SKIV2L2 El plásmido de activación CRISPR (h) proporciona un enfoque específico y no destructivo para regular al alza la expresión endógena de SKIV2L2 sin alterar la secuencia de ADN subyacente.
SKIV2L2 El plásmido de activación CRISPR (h) es un sistema mediador de activación sinérgica (SAM) de tres plásmidos diseñado para la regulación al alza transcripcional altamente eficiente y específica del locus SKIV2L2 en líneas celulares humanas. El sistema se basa en una Cas9 catalíticamente inactiva (dCas9) que porta dos mutaciones inactivadoras (D10A y N863A) que eliminan la actividad nucleasa al tiempo que conservan la unión al ADN. Esta dCas9 se fusiona con VP64, un potente activador transcripcional, y se coexpresa con un gen de resistencia a la blasticidina para la selección. El segundo plásmido codifica la proteína de fusión MS2-p65-HSF1, un complejo activador secundario que actúa en conjunto con dCas9-VP64, junto con un gen de resistencia a la higromicina. El tercer plásmido codifica un ARN guía (sgRNA) específico del objetivo de 20 nt fusionado a dos aptámeros de ARN MS2 que reclutan el complejo MS2-p65-HSF1 al sitio de activación, acompañado de un gen de resistencia a la puromicina. Los tres plásmidos se administran en una proporción de masa de 1:1:1 para una expresión equilibrada de todos los componentes del sistema.
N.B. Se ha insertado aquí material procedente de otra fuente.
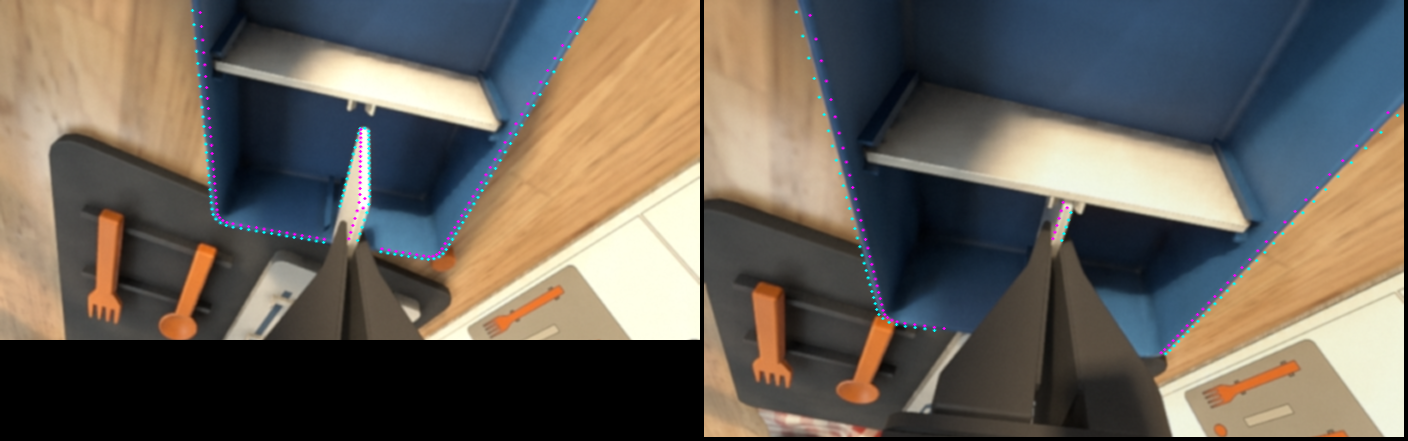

Una vez ensamblado en el locus diana, el complejo SAM se une aproximadamente 200 pb aguas arriba del sitio de inicio transcripcional SKIV2L2, donde VP64, p65 y HSF1 actúan de forma coordinada para reclutar la maquinaria transcripcional e impulsar la regulación al alza de la expresión endógena de SKIV2L2. A diferencia de la Cas9 con actividad nucleasa, dCas9 no introduce roturas de doble cadena ni modifica la secuencia genómica, preservando el locus nativo SKIV2L2 y permitiendo el estudio de las respuestas transcripcionales dependientes de SKIV2L2 en el locus endógeno, lo que la convierte en una herramienta valiosa para estudios funcionales, la identificación de genes diana y la modelización de la restauración de la vía SKIV2L2 en células tumorales con expresión de SKIV2L2 silenciada o reducida.
Sólo para uso en investigación. No destinado a uso diagnóstico o terapéutico.